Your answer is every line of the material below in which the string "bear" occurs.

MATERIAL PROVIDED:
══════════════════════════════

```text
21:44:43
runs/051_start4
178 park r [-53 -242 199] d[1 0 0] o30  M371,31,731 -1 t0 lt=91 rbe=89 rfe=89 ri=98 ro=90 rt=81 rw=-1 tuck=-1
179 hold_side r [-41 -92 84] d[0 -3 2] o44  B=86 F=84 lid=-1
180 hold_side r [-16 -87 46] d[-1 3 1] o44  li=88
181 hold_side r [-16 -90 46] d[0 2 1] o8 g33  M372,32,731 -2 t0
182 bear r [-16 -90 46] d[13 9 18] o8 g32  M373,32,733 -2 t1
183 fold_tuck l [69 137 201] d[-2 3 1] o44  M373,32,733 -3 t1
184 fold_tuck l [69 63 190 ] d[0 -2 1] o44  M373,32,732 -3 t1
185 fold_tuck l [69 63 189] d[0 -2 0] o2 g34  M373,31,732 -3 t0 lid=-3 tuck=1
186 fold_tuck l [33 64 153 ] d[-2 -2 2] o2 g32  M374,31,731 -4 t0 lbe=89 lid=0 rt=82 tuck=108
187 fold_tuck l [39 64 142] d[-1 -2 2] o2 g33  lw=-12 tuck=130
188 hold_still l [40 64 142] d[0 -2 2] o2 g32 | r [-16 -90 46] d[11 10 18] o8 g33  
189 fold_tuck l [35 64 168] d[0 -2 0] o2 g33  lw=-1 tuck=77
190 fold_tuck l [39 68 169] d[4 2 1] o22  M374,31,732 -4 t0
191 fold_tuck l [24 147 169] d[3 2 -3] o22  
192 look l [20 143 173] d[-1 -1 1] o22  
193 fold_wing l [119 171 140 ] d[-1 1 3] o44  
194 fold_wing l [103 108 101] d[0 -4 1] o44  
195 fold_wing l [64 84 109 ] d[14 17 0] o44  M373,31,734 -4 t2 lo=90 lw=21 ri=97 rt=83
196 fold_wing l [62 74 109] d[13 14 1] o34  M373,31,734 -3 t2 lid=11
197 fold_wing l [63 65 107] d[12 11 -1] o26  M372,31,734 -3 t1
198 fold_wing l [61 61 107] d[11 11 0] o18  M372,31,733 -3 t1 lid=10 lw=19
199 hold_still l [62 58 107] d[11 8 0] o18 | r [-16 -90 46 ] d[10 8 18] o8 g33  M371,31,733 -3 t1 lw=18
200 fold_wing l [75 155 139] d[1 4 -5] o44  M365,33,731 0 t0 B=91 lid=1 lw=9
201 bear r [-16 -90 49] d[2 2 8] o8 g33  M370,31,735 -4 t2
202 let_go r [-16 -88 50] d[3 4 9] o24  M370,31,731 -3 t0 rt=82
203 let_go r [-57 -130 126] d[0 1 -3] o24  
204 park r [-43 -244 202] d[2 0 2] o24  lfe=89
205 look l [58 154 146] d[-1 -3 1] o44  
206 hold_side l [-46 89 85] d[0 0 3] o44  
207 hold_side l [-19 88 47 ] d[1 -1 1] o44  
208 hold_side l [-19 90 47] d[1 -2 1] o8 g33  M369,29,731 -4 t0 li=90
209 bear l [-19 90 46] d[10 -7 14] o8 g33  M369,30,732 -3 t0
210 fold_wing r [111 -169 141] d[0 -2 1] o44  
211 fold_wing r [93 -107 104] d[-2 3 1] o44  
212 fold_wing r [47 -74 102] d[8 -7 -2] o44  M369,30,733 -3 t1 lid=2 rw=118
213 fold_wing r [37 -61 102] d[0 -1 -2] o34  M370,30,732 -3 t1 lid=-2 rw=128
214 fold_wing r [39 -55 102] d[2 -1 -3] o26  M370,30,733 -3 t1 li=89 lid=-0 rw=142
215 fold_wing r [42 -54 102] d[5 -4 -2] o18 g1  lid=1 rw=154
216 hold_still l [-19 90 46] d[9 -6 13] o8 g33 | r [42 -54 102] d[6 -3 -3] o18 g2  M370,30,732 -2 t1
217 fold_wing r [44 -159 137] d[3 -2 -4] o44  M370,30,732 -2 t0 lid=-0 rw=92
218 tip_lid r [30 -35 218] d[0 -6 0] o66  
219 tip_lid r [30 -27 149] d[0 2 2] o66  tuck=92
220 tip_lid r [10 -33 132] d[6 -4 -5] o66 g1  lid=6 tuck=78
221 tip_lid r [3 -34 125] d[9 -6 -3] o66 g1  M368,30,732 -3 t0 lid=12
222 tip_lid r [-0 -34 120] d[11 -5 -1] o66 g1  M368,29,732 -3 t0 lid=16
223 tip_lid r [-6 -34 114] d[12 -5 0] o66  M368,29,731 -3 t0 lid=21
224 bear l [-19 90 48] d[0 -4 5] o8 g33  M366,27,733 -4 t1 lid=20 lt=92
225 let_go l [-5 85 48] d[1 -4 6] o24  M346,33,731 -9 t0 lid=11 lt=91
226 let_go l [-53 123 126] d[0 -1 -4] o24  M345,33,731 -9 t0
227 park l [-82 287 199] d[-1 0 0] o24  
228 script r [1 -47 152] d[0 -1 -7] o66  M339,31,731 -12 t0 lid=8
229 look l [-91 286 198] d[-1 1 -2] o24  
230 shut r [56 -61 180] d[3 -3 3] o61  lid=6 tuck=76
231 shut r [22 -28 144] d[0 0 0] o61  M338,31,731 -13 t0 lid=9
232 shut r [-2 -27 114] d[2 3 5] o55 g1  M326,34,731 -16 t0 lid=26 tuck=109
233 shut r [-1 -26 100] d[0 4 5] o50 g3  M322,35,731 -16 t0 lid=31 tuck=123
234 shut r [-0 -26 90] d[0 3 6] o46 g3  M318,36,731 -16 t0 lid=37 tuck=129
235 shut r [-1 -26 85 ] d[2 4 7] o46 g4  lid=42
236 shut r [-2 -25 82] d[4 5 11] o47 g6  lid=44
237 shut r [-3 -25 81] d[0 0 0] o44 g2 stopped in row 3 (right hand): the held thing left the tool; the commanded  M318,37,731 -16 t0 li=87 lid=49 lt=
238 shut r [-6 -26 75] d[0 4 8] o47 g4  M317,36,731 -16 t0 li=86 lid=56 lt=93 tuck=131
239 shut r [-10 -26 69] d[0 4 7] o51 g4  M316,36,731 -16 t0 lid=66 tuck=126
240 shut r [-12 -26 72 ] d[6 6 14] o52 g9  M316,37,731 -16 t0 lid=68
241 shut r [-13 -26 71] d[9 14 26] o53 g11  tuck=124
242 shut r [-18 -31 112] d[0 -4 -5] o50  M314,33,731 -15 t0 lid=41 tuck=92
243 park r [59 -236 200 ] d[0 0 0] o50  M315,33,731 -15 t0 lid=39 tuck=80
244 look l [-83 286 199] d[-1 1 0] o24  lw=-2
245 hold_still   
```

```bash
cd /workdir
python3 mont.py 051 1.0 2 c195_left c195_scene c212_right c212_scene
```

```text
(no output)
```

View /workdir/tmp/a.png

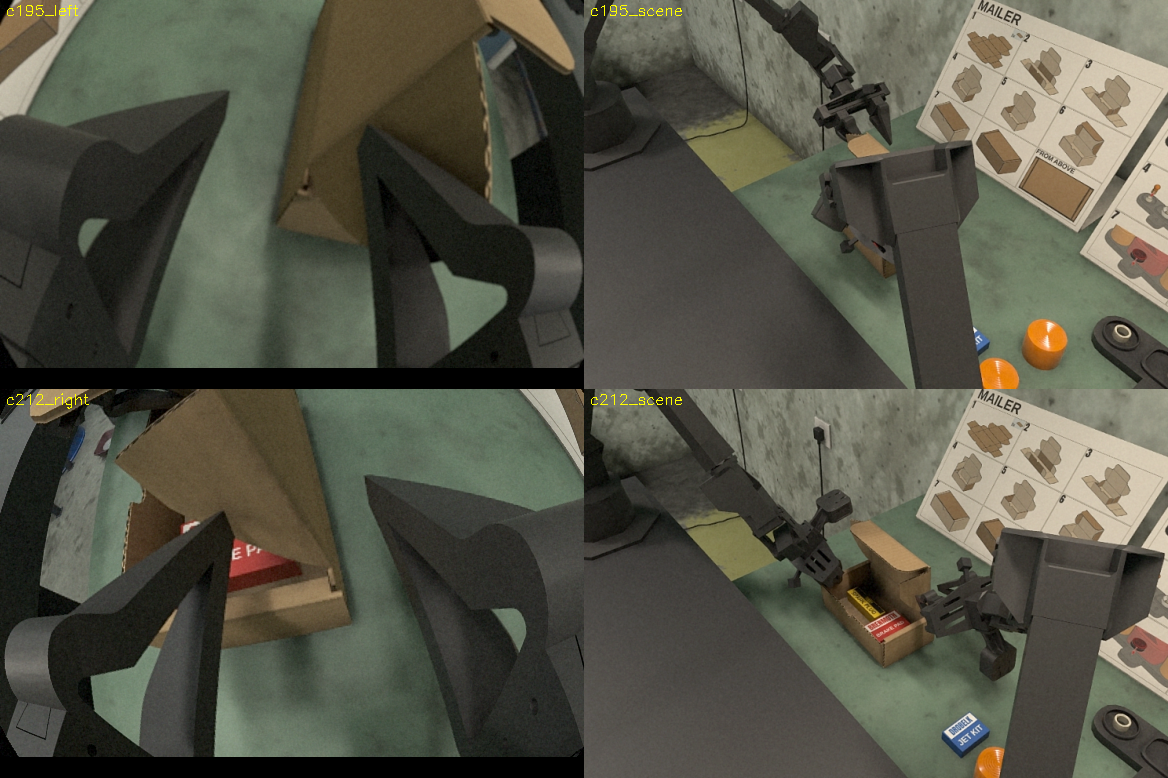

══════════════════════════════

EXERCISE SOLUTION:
182 bear r [-16 -90 46] d[13 9 18] o8 g32  M373,32,733 -2 t1
201 bear r [-16 -90 49] d[2 2 8] o8 g33  M370,31,735 -4 t2
209 bear l [-19 90 46] d[10 -7 14] o8 g33  M369,30,732 -3 t0
224 bear l [-19 90 48] d[0 -4 5] o8 g33  M366,27,733 -4 t1 lid=20 lt=92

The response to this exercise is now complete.